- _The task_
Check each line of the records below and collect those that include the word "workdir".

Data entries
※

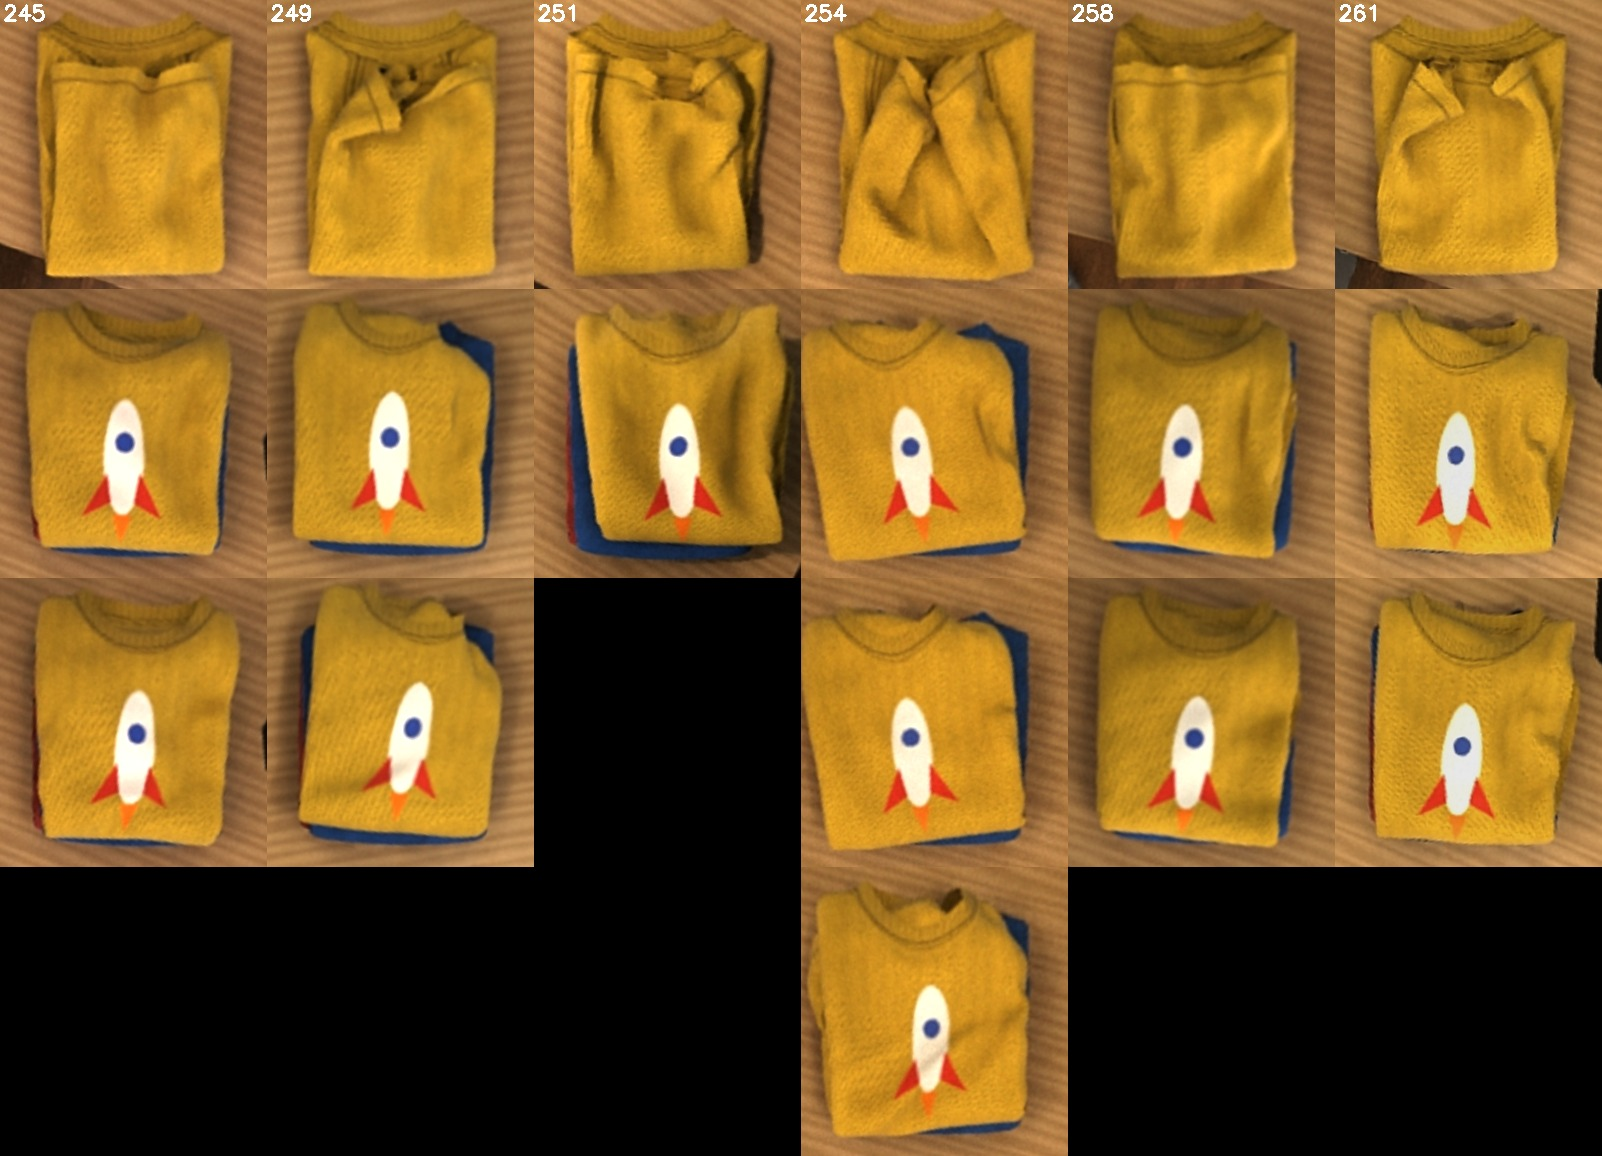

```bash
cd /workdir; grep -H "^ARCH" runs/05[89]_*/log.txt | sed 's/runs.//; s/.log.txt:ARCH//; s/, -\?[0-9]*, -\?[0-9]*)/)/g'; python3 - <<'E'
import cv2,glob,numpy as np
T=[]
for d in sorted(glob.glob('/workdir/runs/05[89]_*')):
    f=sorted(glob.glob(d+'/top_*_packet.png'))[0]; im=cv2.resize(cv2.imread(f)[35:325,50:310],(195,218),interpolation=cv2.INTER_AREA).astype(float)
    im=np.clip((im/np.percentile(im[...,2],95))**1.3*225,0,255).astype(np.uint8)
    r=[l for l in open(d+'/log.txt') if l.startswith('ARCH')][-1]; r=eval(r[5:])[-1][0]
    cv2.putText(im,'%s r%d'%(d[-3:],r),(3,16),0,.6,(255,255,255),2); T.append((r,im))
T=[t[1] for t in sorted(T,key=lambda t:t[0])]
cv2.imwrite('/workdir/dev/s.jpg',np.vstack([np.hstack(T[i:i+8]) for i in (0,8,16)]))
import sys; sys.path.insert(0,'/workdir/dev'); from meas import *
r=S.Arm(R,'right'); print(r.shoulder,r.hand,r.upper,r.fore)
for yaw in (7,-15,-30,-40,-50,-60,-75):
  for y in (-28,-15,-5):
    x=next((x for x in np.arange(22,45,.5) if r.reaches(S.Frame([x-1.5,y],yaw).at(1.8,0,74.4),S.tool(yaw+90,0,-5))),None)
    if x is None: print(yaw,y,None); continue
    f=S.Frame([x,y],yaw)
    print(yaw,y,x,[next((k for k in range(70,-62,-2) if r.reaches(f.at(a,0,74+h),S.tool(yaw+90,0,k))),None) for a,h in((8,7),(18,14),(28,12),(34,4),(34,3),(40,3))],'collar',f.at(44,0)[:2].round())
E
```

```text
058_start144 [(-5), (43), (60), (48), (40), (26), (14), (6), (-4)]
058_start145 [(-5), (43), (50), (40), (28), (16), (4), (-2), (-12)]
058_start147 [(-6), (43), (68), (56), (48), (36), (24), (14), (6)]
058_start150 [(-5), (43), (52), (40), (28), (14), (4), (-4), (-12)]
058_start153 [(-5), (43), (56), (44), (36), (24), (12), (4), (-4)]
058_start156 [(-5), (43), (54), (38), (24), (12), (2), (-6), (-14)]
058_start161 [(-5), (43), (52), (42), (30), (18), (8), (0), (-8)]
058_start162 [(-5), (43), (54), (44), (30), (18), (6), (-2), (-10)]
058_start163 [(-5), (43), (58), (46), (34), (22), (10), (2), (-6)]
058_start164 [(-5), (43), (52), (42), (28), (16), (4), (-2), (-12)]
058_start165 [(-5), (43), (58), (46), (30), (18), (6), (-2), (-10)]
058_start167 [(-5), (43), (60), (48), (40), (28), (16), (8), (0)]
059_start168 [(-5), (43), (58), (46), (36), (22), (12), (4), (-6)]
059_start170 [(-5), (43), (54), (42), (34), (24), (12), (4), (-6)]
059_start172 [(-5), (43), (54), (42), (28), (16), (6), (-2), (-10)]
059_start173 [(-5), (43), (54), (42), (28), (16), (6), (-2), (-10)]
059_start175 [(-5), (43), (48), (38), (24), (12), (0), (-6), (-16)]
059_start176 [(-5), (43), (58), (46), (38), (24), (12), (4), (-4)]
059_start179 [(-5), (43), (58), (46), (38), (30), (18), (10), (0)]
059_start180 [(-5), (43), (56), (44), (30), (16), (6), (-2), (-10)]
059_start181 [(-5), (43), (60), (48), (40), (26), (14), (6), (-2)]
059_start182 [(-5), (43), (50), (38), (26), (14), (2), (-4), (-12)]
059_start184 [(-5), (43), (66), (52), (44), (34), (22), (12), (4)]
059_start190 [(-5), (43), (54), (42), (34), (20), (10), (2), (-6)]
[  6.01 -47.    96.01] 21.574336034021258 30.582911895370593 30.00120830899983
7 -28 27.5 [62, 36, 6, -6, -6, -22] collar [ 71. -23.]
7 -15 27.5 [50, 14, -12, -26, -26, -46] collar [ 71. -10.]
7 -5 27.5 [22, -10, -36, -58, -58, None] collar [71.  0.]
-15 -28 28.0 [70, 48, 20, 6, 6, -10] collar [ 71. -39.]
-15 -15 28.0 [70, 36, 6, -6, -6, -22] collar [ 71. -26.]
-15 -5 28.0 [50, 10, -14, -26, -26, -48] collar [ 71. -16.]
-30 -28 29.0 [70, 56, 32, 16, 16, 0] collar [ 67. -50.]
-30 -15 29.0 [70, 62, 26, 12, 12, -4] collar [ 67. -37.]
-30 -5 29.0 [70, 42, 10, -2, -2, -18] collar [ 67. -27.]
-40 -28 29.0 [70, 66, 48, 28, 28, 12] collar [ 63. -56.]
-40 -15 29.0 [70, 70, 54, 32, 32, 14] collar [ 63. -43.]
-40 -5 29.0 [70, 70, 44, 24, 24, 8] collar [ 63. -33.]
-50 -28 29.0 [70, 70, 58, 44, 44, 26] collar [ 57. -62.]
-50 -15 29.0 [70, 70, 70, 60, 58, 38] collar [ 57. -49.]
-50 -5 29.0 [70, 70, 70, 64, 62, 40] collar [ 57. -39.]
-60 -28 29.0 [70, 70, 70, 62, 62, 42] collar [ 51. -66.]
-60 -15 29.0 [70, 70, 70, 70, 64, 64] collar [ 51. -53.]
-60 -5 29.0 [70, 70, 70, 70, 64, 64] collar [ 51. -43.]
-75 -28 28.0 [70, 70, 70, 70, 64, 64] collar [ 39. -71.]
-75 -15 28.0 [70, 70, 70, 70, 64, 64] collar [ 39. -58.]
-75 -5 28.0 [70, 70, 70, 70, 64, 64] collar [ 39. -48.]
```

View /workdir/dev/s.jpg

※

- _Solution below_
cd /workdir; grep -H "^ARCH" runs/05[89]_*/log.txt | sed 's/runs.//; s/.log.txt:ARCH//; s/, -\?[0-9]*, -\?[0-9]*)/)/g'; python3 - <<'E'
for d in sorted(glob.glob('/workdir/runs/05[89]_*')):
cv2.imwrite('/workdir/dev/s.jpg',np.vstack([np.hstack(T[i:i+8]) for i in (0,8,16)]))
import sys; sys.path.insert(0,'/workdir/dev'); from meas import *
View /workdir/dev/s.jpg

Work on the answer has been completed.